Kevin: The Thousand has been abusing its power, and also wrestling with the consequences of possessing it, for centuries. Every time they employ their knowledge, whether it's for good or for personal gain, they risk exposing it to the world, which they all believe will bring about the end of civilization. When everyone knows what they know, mankind will inevitably destroy itself.

Tom: In a book called Making Sense of It All, I once presented what I called "The Double Power Principle": The more power something has for good, the more it correspondingly has for ill - it's up to us how we use it. Your book hints at this principle. On the one hand, the discoveries of Pythagoras could lead us into a profound sense of unity that we need in the world today, what your characters call harmonia, and on the other hand, they could be used for manipulation and murder on a massive scale.

Kevin: Every member of The Thousand believes he has a secret so powerful it could destroy mankind. When everyone knows how to destroy the world, their logic goes, someone will certainly do it. So they will murder innocent people--crash passenger planes even--in order to keep it. But they also believe they are tantalizingly close to solving a profound mystery that obsessed and eluded Pythagoras himself. Pursuing it, therefore, is an all-in bet.

Tom: One subtle theme in the novel seems to revolve around this question: What's stronger, blood or gold - family, or fortune - and, on a somewhat related level, friendship, or self-interest.

Kevin: The characters in this book have familiar motives--Love, greed, sex, power, and especially, self-preservation. There is a grand conspiracy at work here, and that's for fun, but the thing that moves the plot is really old-fashioned survival instinct.

Tom: Members of The Thousand seem to live by the principle: "Idealism means never having to say you're sorry." People certain that they're on the side of good can do almost anything without guilt or apology, it seems.

Kevin: I like the fact that the people who want to kill Canada might be not as evil as some of the people who want to save her. Our natural inclination as a reader is to protect Canada, the heroine of our story, at all costs. But if you remove our affection for her from the equation, and try to look at the many players in the book objectively, you might end up with some interesting moral quandaries as you try to sort out the good guys and bad guys.
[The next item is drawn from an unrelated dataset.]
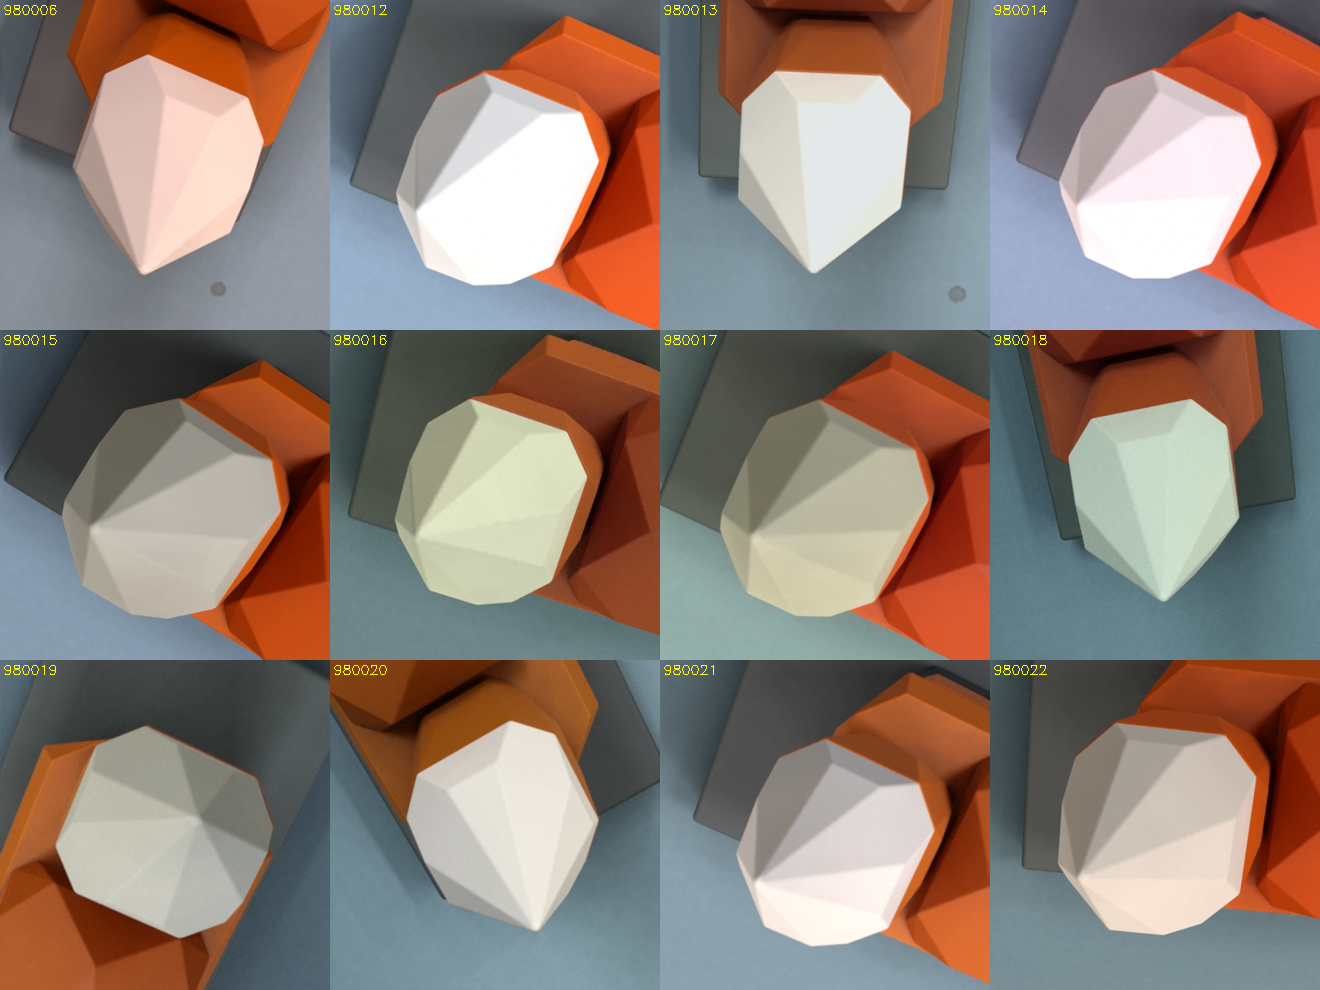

Tom: Your novel lives and breathes both Chicago and Vegas, its two major settings. You live in Chicago and know it well. How many trips to Vegas could you justify as "research"? I could almost smell the cigar smoke and feel myself walking through the casino, with Canada at the Blackjack table.

Kevin: Sadly, I didn't have to do any research on Vegas at all for this book. I know that city too well. I would have loved to have been able to write off some blackjack losses on my taxes.

Tom: I loved how the story ended. You seem to be either making a statement about karma, or about the sorry state of human nature, that often seems to substitute revenge for justice.

Kevin: The end of Cast of Shadows made a similar point, so at least I'm being consistent. I like books that end on the very last page. The last sentence, if possible. I'm not a fan of the anti-climax, or exposition after the fact. This book ends with something potentially explosive about to happen. It's not a ploy to set up a sequel, but an attempt to leave something with the reader at the end of the journey. It's like saying, "Okay this story is over now. What do you think happens next?"

Tom: Thanks for keeping me so absorbed with this book, I didn't want to work or eat. As a contemporary novelist, you're one in a thousand, or should it be, The Thousand?

Kevin: Thanks, Tom. I am honored all these years later to still be your student. Fortunately, I no longer have to trudge through the snow at 7:45 AM to make class.

Tom: Amen to that. Ideas are important, but there are limits.